If I had to guess it started around the dinner table – where many good stories start. Perhaps we were talking about where babies come from or maybe it was around Rafa’s birthday which would answer why Santi was wondering where we “got him”. There was something silly and charming about the way he asked, like he was looking for a joke. So we gave him one and it’s become his favorite joke.
“We got you at Oxxo*,” we said smiling playfully.
“OXXO?!” he laughed-yelled.
“Yep. Mami, papa, and Rafa walked into Oxxo for ice cream and chips and there you were. There was only one and you were so cute and we just had to have you. So we asked the clerk, ‘How much for that cute Santi?’ And then we put you in the car and brought you home with us.
He was wild about this story and, every so often, he talks about how we got him at Oxxo. I half-cringe every time I imagine him telling this joke-story to his school friends’ parents. But, hey, it’s become our joke; one we might laugh about when he’s an adult, so I’ll take a judgy, slant-eye any day for a story my kid delights in.
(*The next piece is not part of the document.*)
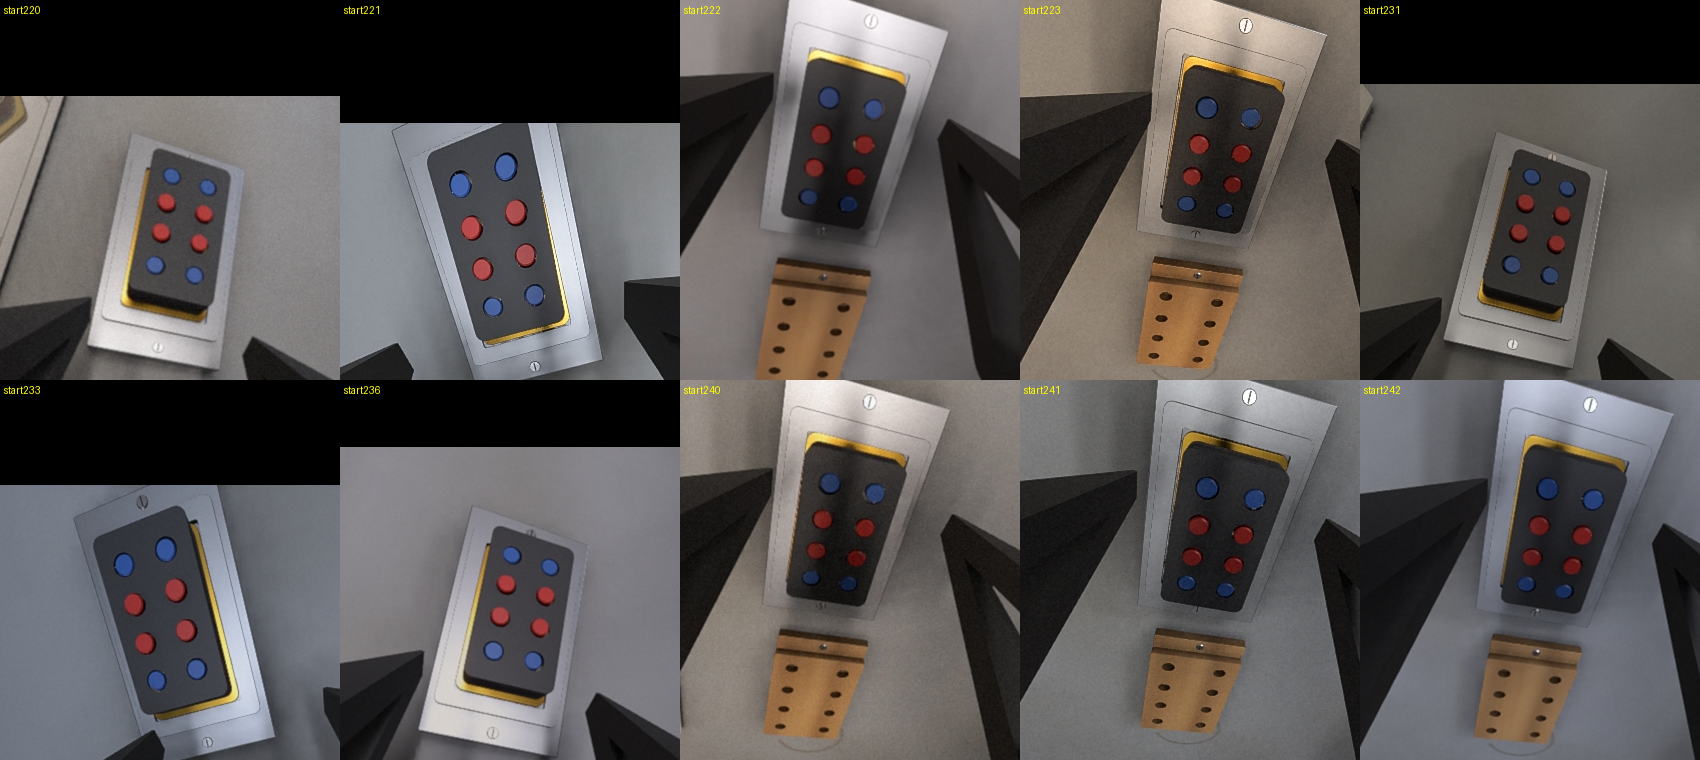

Last night, after throwing him a little birthday celebration, I sat on the edge of his bed and lifted his tiny, slender frame into my lap and held him like a cuddly baby bug and said, “You’re my baby and my baby is turning 5 tomorrow?”
He loves being fawned over so he smiled at me sweetly and batted his long lashes and said, “Remember when you got me at Oxxo? And you said, ‘We want to take that cute Santi home?'”
I giggled but reminded him that he, in fact, did cook in my body for 9 months before they took him out. I showed him my scar which of course he thought was equal parts gross and cool, so in boy-talk it was awesome. And then, with a good-natured eye roll and a yeah-yeah toss of his hand, he returned to the Oxxo story.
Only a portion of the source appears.